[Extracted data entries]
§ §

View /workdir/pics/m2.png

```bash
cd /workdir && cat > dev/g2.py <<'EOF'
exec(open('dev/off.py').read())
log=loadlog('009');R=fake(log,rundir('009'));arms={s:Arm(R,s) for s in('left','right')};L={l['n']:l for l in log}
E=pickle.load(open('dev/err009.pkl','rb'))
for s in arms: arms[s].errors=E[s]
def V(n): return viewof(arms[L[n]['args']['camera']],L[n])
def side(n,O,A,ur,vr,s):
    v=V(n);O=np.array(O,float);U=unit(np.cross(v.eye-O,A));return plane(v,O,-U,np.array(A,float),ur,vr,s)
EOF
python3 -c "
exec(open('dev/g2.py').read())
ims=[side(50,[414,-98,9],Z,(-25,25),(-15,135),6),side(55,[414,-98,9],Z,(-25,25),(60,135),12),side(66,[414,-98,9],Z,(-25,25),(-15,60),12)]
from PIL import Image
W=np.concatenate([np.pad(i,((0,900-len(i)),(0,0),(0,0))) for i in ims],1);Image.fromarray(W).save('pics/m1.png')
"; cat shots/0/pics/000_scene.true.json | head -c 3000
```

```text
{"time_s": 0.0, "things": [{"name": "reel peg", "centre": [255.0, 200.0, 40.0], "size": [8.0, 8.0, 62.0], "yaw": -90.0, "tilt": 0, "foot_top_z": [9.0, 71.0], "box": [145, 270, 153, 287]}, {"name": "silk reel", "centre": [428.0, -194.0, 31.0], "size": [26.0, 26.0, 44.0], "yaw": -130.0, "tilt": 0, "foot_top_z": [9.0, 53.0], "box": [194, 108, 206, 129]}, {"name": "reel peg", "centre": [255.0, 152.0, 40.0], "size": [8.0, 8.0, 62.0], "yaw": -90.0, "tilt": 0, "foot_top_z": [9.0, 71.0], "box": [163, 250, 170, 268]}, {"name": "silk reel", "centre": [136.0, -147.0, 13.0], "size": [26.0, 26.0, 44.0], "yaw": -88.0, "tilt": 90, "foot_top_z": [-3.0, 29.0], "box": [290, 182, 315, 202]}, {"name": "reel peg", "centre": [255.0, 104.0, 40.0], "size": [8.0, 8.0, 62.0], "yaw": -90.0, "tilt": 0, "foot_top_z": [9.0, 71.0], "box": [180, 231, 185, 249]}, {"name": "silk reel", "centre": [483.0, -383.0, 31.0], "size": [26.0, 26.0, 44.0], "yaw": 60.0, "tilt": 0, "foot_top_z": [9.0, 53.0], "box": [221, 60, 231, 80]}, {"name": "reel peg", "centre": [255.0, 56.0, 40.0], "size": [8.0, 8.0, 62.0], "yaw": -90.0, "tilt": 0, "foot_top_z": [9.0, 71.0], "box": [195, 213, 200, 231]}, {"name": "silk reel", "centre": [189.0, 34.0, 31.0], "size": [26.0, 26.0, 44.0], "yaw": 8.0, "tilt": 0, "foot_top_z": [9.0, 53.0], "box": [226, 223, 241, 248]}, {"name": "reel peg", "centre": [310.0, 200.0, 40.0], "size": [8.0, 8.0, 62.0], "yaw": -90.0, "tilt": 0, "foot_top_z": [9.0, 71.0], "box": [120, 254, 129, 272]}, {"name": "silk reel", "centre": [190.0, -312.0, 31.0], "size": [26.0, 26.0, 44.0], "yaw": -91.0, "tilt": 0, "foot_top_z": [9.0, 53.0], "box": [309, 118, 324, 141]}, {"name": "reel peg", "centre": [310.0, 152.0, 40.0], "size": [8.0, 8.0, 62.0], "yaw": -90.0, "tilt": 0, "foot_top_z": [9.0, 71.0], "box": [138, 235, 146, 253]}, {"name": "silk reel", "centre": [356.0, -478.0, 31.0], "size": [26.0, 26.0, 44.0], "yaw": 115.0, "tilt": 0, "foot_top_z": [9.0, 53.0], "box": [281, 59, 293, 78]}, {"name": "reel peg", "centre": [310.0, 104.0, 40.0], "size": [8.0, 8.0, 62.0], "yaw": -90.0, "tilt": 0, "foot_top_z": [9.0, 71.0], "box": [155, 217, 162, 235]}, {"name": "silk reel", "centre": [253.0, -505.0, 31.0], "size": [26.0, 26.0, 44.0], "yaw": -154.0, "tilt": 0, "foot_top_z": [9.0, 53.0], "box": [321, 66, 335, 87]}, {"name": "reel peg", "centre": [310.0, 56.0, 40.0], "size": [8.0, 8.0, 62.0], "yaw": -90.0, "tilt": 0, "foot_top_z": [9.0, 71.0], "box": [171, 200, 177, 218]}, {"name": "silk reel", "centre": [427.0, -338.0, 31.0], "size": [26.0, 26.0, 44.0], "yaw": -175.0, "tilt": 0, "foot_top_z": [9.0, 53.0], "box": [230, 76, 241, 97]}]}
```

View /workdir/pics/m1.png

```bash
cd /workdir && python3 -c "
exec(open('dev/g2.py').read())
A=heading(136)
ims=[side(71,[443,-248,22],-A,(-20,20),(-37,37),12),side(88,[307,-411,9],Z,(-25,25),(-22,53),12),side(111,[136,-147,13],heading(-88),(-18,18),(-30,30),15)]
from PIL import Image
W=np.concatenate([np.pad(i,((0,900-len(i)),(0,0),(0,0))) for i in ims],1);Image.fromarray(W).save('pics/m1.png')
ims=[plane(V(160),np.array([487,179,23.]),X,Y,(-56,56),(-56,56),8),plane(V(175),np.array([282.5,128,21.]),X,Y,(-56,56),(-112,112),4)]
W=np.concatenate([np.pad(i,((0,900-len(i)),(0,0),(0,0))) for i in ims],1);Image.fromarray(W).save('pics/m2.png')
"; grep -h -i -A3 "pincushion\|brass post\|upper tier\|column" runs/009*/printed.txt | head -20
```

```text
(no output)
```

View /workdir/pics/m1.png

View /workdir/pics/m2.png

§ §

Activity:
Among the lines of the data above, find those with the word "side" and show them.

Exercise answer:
def side(n,O,A,ur,vr,s):
ims=[side(50,[414,-98,9],Z,(-25,25),(-15,135),6),side(55,[414,-98,9],Z,(-25,25),(60,135),12),side(66,[414,-98,9],Z,(-25,25),(-15,60),12)]
ims=[side(71,[443,-248,22],-A,(-20,20),(-37,37),12),side(88,[307,-411,9],Z,(-25,25),(-22,53),12),side(111,[136,-147,13],heading(-88),(-18,18),(-30,30),15)]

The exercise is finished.